Well technically a simulation engine that’s “played” by autonomous agents/hardware, but same thing.

When I was in college I had the opportunity to take a couple classes on game engine design and was incredibly fascinated by what was an intricate and finely focused piece of software architecture. It was by far my favorite class and one of the only ones where I read the cover front to back. I never wanted that class to end and have kept dabling/reading up on state of the art for modern game engine architectures since then.

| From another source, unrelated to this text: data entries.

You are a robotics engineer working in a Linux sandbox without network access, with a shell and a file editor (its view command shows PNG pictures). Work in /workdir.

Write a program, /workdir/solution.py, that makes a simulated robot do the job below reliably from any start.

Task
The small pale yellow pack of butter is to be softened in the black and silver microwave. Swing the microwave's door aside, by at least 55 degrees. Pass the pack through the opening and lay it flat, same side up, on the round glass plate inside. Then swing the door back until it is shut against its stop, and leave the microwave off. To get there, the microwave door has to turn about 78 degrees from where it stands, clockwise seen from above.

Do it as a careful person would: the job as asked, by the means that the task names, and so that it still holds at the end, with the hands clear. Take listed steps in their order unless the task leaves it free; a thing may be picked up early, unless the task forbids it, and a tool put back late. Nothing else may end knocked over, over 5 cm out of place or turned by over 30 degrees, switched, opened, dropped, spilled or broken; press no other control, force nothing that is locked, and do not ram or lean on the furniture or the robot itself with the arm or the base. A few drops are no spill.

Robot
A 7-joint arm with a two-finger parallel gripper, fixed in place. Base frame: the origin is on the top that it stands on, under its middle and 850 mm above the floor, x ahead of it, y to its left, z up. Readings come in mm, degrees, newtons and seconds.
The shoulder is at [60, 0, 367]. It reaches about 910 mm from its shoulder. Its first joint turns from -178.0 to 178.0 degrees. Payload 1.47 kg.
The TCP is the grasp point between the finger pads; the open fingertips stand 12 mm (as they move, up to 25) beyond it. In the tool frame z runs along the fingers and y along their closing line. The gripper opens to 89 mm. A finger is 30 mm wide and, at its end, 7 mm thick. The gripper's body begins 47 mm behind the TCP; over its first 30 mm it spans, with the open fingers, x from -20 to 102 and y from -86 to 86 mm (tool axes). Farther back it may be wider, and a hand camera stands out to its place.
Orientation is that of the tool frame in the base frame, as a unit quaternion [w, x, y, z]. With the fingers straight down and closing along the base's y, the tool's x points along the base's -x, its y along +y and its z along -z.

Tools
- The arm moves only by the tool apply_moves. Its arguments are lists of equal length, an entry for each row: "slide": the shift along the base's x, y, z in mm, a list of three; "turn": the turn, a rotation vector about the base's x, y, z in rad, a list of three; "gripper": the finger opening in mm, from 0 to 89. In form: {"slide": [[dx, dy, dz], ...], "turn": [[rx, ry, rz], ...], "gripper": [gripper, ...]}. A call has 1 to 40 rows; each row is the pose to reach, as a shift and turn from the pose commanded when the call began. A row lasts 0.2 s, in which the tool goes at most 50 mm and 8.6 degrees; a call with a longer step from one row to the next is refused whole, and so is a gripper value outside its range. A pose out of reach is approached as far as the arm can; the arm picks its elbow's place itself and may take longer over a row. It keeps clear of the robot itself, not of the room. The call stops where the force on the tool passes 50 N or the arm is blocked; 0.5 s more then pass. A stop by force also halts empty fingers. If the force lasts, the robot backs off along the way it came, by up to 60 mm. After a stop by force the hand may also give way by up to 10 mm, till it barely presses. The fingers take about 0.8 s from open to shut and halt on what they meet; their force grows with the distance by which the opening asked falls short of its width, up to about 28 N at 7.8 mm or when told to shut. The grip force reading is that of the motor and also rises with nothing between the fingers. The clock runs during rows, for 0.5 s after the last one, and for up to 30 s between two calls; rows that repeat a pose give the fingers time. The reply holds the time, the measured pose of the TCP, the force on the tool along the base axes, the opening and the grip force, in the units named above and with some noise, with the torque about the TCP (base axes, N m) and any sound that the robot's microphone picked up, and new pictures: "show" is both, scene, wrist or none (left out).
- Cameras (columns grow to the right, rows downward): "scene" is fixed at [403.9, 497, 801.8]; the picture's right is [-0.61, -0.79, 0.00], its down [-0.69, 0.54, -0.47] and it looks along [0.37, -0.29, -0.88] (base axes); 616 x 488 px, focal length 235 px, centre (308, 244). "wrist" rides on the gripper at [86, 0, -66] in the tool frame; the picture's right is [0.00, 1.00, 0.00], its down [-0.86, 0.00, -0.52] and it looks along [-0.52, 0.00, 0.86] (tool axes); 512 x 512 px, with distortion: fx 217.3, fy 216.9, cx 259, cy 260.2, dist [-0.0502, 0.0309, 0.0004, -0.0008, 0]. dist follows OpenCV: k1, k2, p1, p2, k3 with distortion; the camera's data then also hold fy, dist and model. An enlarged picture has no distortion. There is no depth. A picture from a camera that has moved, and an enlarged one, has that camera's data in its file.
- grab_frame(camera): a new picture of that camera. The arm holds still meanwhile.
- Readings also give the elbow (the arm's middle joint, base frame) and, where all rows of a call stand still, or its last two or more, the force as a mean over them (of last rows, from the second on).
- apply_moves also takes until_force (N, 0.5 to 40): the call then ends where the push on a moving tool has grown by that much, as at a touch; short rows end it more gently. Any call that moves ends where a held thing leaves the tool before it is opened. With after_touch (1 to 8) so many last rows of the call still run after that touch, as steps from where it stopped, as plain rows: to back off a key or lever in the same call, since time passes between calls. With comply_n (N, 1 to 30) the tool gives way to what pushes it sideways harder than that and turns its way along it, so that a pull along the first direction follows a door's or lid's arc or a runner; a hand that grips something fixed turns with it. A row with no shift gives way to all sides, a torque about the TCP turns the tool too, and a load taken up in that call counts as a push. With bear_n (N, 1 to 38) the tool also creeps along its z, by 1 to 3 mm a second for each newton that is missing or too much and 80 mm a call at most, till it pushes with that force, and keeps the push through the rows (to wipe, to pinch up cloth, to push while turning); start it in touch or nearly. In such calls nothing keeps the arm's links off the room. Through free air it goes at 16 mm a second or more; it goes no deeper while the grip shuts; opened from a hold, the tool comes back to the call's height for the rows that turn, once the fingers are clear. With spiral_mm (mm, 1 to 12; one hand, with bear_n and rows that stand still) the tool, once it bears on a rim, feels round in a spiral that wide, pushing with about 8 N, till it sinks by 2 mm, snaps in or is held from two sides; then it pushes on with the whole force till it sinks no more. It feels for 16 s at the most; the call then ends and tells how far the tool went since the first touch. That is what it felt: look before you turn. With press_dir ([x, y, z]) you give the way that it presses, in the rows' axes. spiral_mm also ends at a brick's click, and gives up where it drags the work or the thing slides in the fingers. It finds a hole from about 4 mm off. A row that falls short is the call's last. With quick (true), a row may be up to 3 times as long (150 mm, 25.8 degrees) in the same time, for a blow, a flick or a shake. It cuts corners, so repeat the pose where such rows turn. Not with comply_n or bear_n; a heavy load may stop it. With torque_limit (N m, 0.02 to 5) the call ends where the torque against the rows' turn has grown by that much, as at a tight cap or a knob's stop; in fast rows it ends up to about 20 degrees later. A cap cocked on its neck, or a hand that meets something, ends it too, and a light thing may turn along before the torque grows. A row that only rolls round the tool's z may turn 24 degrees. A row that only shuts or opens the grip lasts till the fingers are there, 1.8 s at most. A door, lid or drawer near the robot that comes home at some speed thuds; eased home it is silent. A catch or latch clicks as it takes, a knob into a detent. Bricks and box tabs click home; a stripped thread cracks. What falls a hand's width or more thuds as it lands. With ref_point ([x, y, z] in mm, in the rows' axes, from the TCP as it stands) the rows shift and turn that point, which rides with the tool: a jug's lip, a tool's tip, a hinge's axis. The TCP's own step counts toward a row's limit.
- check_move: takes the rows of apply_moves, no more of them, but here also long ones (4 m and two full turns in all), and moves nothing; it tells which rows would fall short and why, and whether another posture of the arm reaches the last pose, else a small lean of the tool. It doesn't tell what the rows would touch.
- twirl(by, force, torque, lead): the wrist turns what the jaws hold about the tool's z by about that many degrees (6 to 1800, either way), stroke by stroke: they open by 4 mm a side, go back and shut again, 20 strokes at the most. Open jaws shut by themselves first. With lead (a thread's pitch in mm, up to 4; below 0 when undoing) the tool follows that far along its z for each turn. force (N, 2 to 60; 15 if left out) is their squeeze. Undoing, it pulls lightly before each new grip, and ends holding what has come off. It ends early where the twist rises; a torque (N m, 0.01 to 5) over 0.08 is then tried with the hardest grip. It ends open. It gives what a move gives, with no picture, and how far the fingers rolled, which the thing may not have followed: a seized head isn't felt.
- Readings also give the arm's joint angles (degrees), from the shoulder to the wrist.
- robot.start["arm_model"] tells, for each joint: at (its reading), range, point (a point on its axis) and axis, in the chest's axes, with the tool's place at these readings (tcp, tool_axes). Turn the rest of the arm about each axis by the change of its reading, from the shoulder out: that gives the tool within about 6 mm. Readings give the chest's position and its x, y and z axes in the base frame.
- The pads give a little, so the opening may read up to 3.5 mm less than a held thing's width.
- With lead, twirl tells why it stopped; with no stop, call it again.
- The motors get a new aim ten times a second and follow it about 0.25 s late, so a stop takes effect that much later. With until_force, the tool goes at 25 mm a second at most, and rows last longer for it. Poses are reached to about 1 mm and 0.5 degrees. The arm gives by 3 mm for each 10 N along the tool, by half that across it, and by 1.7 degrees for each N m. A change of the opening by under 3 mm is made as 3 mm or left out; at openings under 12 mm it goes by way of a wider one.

When I graduated, there were two things I wanted to do in my career:

  • Work on FOSS for Linux and hopefully contribute to the kernel
  • Work on a game engine

I went the first path the last 5yrs following that dream and had an incredible time. I loved working on linux networking and FRRouting. They are software systems that underpin the foundation of our internet. To paraphrase my coworker, “if you are streaming Biggest Loser on Netflix, you are probably touching code we have written.”

And I still plan to contribute in my free time!

However, it was time for a change. My mental health and growth as an engineer needed it. I wanted to be uncomfortable again and follow that second dream.

When I saw an opening to work on Drive-Sim here at Nvidia, I jumped on it. How could I not? It seemed like the chance fell into my lap right when I needed it.

Drive-Sim is a simulation engine for training autonomous vehicle agents inside of. It is basically an engine to make games that neural network cars can play over & over again to learn as well as to test hardware like cameras/sensors in a simulated world. I like to describe it as GTA but you can only roleplay a person driving around obeying traffic laws.

I am joining the core runtime team. We make the glue that holds all the pieces together including the entity component system, time/replay, networking, and content pipelining.

Needless to say I am pumped.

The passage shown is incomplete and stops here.